Может быть, она и смогла бы добиться уважения к себе, как добилась этого в своем классе, но этому мешали многие причины. Вожатские семинары обучали «перспективному плану», «плану на четверть, на месяц», и т. д. Стоило только Маше появиться за учительским столом и сказать первую фразу: «А теперь обсудим план», — как в классе поднимался рев, свист и топот.
На шум являлась классная руководительница и, подняв всех с мест, заставляла ребят слушать Машу дальше, стоя чуть ли не по стойке «смирно».
Единственное, что всегда проходило для Маши удачно, так это сборы лома и макулатуры. Она честно лазала со своими пионерами по дворам и помойкам, обходила чужие квартиры и могла похвастаться, что вымпел «За труд» седьмой класс получил не без ее участия.
Потом отпетые второгодники начали оказывать ей особые знаки внимания, приглашать в кино, и Маше пришлось, сославшись на подготовку к экзаменам, отказаться от столь почетной нагрузки.
Но, поскольку она была человеком, который лезет именно туда, где ему почти невозможно добиться успеха, неудача в отряде только подзадорила ее. Что-то ей в этом деле понравилось, а поскольку других планов на будущее пока не было — она выбрала педагогику.
Прежде всего был прочитан Макаренко. У Макаренко все получалось, даже самое трудное. По крайней мере, было очень здорово читать об его удачах, а когда дело касалось неудач — сказано было мало, да Маша, по правде говоря, старалась пропустить эти места. Потом был прочитан комплект журнала «Вожатый» за последний год. Тут все выглядело легко и ловко. Везде говорилось о мудрых, находчивых педагогах, об исправлении «трудных», о «почетной профессии».
Но реальная встреча с семиклассниками опровергала все педагогические теории. Иногда Маша думала даже, что, наверное, беспризорники двадцатых годов — ягнята по сравнению с теперешними «информированными, некоммуникабельными» школьниками.
В райкоме ей предоставили выбор: первый отряд (старшие) или третий (двенадцатилетние). Что такое старшие, Маша уже знала, поэтому выбрала третий отряд. Ее предупредили, что отряд трудный, что вожатая, которая работала в нем первую смену, отказалась и от отряда, и от работы вожатой вообще, что в отряде много интернатских детей.
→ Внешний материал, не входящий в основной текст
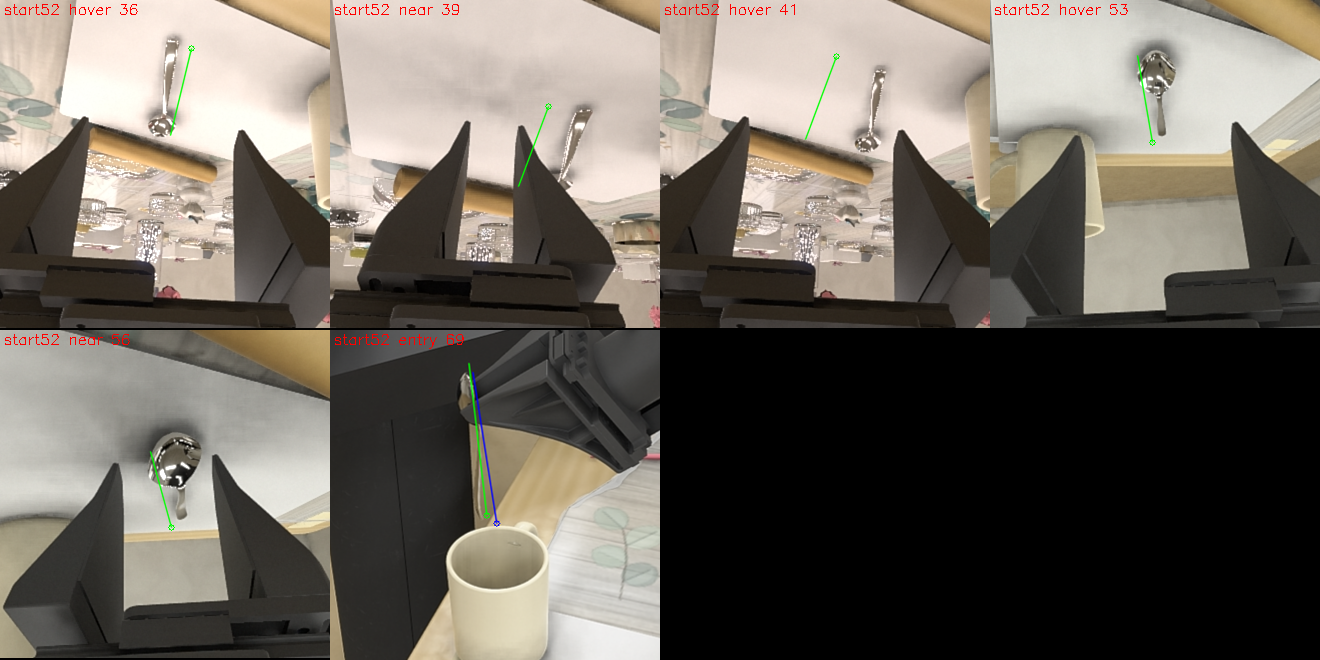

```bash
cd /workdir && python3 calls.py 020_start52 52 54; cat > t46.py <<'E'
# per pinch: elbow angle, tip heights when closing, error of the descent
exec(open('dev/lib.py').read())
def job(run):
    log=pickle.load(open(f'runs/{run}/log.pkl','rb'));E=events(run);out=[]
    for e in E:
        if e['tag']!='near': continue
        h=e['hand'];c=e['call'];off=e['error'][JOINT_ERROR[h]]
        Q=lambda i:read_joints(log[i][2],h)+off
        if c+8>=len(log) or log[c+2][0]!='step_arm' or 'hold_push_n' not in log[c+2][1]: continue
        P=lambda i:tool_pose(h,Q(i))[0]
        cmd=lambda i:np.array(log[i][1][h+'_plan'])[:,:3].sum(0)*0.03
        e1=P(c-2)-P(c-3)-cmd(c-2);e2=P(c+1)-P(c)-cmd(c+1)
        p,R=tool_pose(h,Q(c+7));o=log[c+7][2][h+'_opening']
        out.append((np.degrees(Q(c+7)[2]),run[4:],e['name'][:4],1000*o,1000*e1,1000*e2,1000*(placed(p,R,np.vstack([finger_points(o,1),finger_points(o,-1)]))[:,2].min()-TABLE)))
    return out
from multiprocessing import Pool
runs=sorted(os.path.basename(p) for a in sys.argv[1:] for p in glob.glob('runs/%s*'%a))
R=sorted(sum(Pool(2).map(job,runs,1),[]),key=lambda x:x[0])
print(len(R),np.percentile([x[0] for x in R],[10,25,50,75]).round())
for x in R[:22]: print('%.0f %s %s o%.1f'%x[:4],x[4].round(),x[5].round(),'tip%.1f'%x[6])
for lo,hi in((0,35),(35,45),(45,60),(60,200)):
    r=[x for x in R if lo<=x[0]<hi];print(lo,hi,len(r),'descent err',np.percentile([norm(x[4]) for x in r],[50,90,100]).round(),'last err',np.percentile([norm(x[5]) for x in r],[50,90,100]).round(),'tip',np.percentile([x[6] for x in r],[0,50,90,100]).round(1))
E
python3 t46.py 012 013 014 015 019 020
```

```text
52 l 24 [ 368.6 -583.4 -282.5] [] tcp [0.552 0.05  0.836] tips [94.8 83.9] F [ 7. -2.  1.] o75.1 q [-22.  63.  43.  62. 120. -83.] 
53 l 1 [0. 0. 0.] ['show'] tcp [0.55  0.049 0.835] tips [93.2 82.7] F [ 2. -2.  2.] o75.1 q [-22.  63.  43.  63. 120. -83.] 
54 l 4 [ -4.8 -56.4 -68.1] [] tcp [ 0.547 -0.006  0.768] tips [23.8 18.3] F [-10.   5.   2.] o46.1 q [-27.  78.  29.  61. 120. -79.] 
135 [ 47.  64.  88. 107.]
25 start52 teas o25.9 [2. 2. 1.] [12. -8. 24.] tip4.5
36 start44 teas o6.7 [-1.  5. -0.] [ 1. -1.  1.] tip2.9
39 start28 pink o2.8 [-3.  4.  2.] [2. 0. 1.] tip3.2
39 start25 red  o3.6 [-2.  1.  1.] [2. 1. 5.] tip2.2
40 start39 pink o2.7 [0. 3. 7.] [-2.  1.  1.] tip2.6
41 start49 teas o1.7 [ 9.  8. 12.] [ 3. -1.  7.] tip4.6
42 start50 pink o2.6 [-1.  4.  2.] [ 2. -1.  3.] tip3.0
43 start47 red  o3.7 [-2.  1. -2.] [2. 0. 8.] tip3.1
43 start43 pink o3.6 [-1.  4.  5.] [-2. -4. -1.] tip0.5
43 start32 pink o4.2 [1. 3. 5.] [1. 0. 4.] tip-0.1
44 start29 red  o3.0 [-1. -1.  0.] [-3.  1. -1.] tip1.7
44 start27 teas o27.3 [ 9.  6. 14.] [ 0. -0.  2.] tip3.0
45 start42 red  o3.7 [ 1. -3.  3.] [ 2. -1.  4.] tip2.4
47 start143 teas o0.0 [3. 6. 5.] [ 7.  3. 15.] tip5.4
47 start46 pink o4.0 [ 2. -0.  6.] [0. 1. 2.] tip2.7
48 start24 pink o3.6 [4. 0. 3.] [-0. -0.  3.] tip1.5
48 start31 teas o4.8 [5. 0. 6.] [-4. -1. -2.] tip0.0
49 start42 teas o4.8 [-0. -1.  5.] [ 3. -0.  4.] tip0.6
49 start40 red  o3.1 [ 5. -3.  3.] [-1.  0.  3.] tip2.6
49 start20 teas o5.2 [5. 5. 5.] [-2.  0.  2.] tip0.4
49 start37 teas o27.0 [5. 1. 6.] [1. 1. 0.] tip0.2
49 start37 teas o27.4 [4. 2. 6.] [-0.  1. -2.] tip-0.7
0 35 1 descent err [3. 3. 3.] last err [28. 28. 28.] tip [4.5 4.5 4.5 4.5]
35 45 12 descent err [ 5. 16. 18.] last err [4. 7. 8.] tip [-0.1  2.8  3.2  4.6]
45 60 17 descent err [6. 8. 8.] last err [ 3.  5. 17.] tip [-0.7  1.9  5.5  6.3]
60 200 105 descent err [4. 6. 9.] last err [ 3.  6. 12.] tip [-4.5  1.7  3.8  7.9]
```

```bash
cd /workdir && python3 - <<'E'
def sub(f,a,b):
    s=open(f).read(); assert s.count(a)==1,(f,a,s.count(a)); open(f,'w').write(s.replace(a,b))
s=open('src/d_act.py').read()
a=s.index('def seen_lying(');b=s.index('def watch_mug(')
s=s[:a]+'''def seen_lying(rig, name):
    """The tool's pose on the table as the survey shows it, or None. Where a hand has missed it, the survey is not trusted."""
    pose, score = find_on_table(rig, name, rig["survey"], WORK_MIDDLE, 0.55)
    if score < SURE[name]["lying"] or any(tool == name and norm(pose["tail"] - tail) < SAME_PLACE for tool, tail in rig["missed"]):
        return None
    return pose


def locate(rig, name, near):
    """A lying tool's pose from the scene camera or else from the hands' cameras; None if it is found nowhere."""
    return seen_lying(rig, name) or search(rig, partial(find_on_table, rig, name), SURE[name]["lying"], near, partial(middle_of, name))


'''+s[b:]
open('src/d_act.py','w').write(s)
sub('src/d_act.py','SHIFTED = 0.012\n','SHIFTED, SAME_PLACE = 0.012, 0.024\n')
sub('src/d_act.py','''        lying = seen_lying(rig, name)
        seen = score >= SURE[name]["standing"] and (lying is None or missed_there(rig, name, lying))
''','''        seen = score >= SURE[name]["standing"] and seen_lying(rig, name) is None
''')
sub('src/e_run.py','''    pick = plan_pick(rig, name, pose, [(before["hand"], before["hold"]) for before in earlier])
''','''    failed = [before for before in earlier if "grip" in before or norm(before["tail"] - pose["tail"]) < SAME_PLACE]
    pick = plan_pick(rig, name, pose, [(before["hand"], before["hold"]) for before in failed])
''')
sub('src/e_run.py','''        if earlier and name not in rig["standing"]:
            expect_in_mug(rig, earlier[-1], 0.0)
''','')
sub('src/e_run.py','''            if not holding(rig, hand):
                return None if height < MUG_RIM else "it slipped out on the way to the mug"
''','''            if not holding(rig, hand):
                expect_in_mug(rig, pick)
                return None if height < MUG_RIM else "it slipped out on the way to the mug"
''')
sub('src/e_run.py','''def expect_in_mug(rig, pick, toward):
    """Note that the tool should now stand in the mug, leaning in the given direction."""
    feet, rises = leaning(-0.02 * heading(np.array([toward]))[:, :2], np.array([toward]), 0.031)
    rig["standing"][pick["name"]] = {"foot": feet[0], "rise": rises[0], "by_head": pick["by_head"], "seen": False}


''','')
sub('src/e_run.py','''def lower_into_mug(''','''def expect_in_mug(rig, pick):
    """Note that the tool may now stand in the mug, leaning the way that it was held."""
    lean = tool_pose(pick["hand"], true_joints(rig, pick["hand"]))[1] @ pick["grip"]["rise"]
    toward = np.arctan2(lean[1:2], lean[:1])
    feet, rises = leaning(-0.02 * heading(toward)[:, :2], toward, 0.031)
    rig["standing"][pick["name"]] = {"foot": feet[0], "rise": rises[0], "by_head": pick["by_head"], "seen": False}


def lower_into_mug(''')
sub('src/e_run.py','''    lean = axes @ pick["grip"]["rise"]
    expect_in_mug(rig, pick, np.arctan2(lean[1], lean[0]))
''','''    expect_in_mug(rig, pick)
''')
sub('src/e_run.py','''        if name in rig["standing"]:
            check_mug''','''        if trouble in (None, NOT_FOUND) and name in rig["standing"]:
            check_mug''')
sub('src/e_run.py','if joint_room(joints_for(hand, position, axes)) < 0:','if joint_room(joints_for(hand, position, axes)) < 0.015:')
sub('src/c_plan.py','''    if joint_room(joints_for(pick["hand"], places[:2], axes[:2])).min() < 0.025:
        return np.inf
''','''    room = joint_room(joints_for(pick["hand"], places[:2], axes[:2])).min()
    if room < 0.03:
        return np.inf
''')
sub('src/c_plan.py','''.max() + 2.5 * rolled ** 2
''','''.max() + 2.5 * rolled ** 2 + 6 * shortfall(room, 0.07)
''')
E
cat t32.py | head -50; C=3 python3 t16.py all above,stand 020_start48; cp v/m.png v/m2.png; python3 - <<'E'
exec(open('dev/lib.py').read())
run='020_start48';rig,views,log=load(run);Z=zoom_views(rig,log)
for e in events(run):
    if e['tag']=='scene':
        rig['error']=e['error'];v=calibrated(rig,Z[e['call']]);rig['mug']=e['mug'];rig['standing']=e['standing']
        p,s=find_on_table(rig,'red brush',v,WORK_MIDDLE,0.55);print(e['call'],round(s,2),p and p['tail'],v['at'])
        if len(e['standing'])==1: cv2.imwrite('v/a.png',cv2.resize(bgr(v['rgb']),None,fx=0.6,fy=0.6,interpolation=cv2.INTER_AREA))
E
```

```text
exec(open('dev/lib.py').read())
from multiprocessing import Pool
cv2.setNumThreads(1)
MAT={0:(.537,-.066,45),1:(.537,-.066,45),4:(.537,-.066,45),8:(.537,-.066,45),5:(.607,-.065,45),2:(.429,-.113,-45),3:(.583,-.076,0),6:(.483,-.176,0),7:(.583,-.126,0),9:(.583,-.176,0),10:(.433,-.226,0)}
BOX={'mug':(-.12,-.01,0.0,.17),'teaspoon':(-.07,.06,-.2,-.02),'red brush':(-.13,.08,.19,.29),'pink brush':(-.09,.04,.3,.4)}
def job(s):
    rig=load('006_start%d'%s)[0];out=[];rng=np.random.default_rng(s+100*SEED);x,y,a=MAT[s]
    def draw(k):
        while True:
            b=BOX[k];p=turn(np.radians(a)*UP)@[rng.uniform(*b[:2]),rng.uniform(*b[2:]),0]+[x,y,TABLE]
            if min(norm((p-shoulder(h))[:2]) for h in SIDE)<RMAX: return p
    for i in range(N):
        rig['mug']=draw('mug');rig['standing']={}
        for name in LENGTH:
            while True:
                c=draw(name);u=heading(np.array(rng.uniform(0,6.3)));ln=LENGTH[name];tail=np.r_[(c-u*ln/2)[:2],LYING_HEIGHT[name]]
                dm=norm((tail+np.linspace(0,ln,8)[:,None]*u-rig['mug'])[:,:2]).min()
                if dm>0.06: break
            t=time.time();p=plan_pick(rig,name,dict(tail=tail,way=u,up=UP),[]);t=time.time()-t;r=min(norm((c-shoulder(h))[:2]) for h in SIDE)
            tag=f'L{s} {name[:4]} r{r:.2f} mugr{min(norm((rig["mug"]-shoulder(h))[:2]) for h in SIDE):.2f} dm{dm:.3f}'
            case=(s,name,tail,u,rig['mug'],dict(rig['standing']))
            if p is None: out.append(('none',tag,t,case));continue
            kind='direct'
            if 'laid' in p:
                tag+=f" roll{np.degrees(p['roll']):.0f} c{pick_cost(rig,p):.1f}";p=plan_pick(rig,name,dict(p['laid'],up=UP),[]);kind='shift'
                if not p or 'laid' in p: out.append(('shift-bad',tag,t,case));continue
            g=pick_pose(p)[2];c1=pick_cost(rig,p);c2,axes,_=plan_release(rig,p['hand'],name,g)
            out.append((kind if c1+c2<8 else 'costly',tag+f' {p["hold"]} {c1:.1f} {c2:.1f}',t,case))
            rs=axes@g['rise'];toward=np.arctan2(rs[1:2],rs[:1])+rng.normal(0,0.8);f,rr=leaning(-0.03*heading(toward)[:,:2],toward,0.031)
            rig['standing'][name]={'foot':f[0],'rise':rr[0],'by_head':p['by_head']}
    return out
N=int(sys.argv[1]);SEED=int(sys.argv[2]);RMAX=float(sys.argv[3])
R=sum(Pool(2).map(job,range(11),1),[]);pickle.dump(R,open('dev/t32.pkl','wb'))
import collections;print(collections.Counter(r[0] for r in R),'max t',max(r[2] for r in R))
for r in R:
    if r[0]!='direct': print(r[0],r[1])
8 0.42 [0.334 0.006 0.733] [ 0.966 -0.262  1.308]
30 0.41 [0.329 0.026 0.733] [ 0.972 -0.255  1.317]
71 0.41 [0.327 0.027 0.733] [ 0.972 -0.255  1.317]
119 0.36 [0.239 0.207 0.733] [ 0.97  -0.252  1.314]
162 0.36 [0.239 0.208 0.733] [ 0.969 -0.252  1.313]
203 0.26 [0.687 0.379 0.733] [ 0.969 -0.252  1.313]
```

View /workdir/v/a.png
Но Маша не была бы сама собой, если б не пошла в этот романтический третий отряд. Не зря же она прыгала с вышки и рисковала сломать шею на трамплинах.
— Вы много чего не знаете. Надо спрашивать. Из-за вас летучка задержалась. Я вынуждена была за вами идти. Вам известно, что отбой в десять?
— Да.
— А сейчас половина одиннадцатого, а ваши дети только уснули. Вы рассказывали им на ночь какую-то чушь.
— Это не чушь, это Пушкин.
— Меня это не интересует. В десять все должны спать.
— Но они все равно не уснут ровно в десять, — возражает Маша, не обращая внимания на то, что другие вожатые и воспитатели подмигивают ей, чтоб молчала.
— Нам привезли детей, а мы вернем психов…
— Пушкину и Гоголю тоже рассказывали страшные сказки, они же не стали психами. — Маше кажется, что говорит она вполне резонно.
Только все почему-то смеются.
— А мы не Пушкиных воспитываем, а пионеров… И вообще, вы много говорите. Все свободны.
— Ну и дура ты, — говорит потом Маше Виктор Михалыч. — Нашла с кем связываться. Она же вобла, а не человек.
— Так я же ничего такого не сказала.
— А ты вообще молчи. План я тебе буду составлять. Напридумывать можно будет что угодно, а выполняют или не выполняют, ей неинтересно. Этого она не проверяет.
Поддержка Виктора Михалыча Маше приятна. Она даже подумала, не влюбиться ли ей в него. Он очень похож на одного мальчика, который учился с ней в одном классе. Только тот слишком важничал. Может, прямо сейчас влюбиться?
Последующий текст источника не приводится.